5 In discussing the "close relation" requirement of third-party standing doctrine, respondent frames the question as whether fathers and children generally share the requisite community of interests with respect to the rules governing the child's citizenship. Indeed, respondent opposes any version of the "close relation" test that would involve case-specific inquiry into the actual relationship (or lack thereof) between a particular father and child. See Br. in Opp. 16 ("While [the United States] focuses upon whether individual right holders would in fact have wanted to assert their rights, this Court did not find such an issue relevant when determining the presence of a close relation for purposes of third party standing."). Respondent's discussion of the "hindrance" requirement, by contrast, focuses entirely on the purported hindrance to a particular father's assertion of his own constitutional claim-i.e., the fact that Deutenberg's death currently prevents him from challenging the prerequisite that Section 1409(a) establishes for his son to be a citizen.
6 Moreover, in Irving, the parents died only a few months after the escheat law was passed, see 481 U.S. at 709, and they therefore had relatively little time to rearrange their affairs in response to the law (assuming they were even aware of it) or to file a lawsuit challenging its constitutionality. See also id. at 728, 732-734 (Stevens, J., concurring in the judgment).
7 As the petition observes (at 16), moreover, reversal of the court of appeals' judgment on the same variety of grounds that led to this Court's affirmance of the judgment of the court of appeals in Miller would not finally resolve the question whether Section 1409(a) deprives citizen fathers of their right to equal protection of the laws.

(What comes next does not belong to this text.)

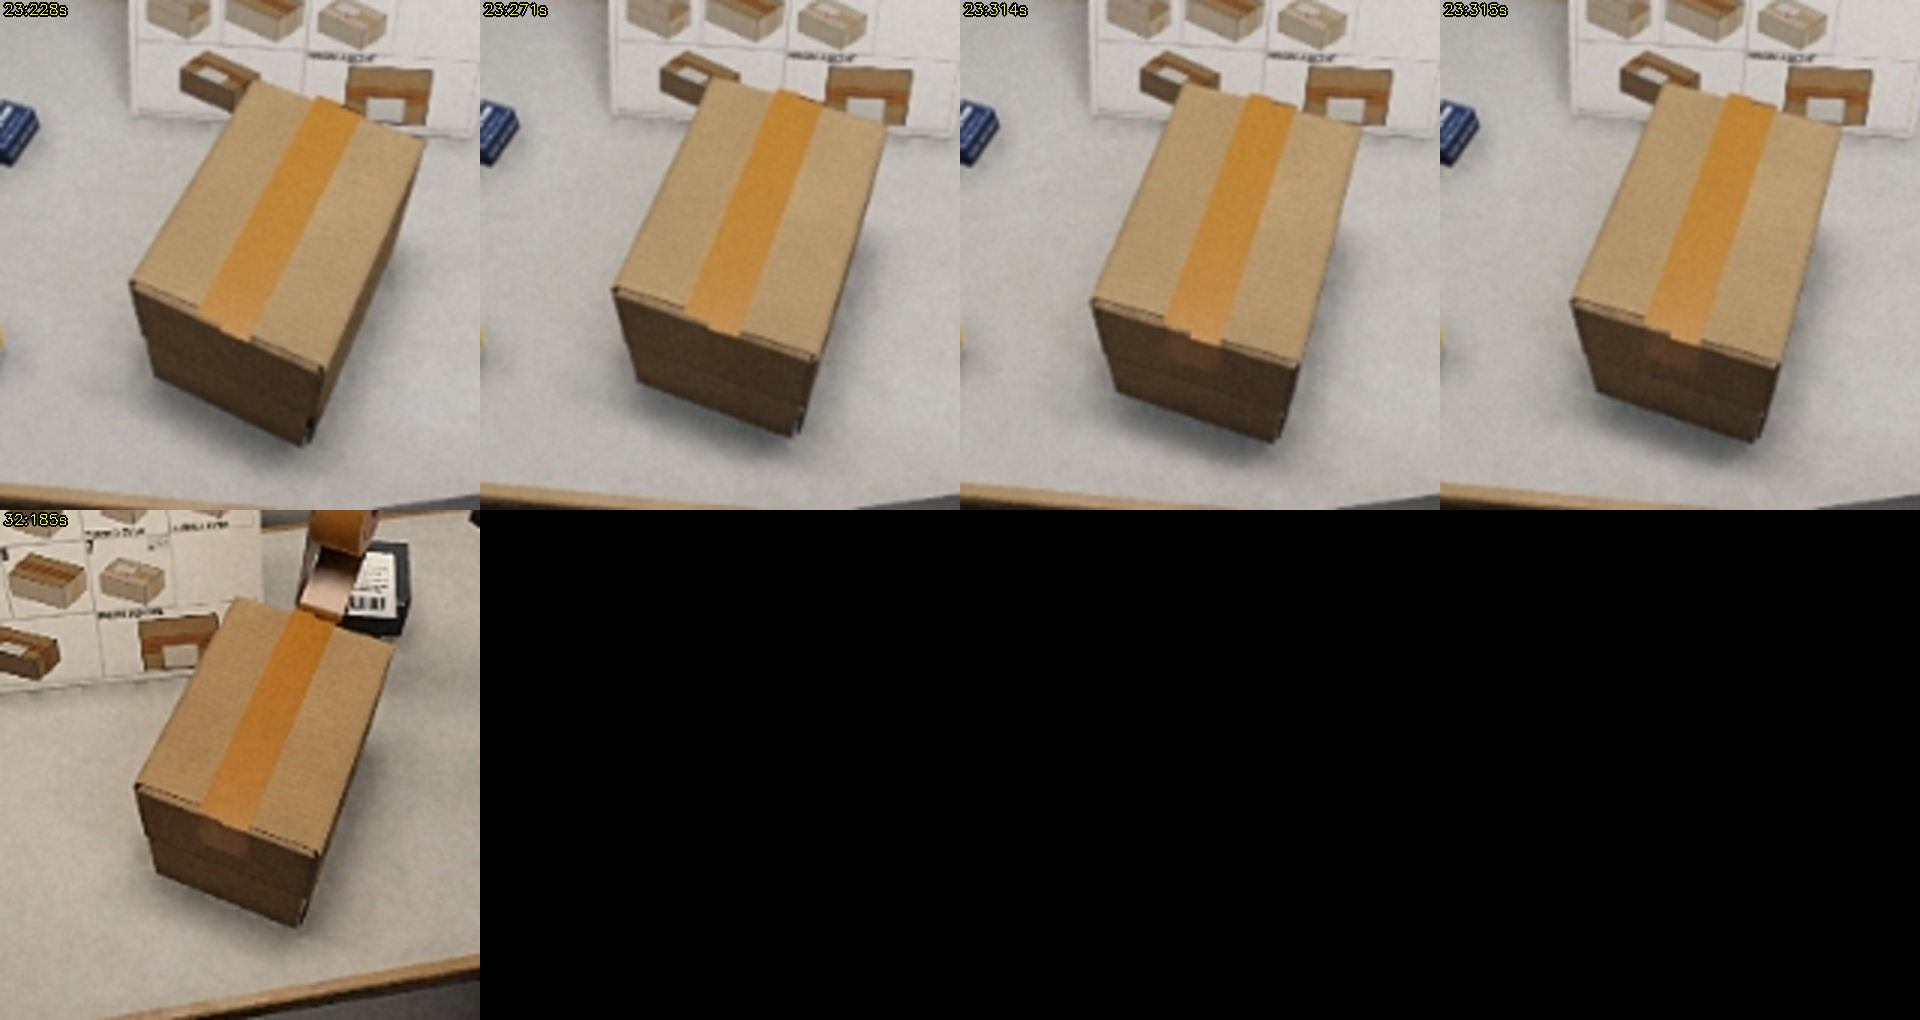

8 As our response to the petition in Nguyen explains (at 8 n.4), if the Court finds 8 U.S.C. 1409(a) to be unconstitutional, it will need to decide a remedial question presented but not resolved in Miller-i.e., whether a court has power to declare petitioner Nguyen to be a citizen of the United States despite the absence of a statute conferring citizenship. Compare Miller, 523 U.S. at 452-459 (Scalia, J., concurring in the judgment) (concluding that a court lacks the power to confer citizenship on a foreign-born individual in the absence of a statute that provides for citizenship, even as a remedy for a constitutional infirmity in the citizenship statute itself), with id. at 445 n.26 (opinion of Stevens, J.) (noting but not reaching remedial issue); id. at 451 (O'Connor, J., concurring in the judgment) (citing Justice Scalia's opinion and acknowledging the "potential problems with fashioning a remedy"); id. at 488-490 (Breyer, J., dissenting) (concluding that the Court may appropriately declare the plaintiff to be a citizen). See also INS v. Pangilinan, 486 U.S. 875, 885 (1988) (where Congress has set specific statutory limits on a provision for naturalization, "[n]either by application of the doctrine of estoppel, nor by invocation of equitable powers, nor by any other means does a court have the power to confer citizenship in violation of [those] limitations"). That remedial issue, however, will presumably be implicated by every constitutional challenge to Section 1409(a).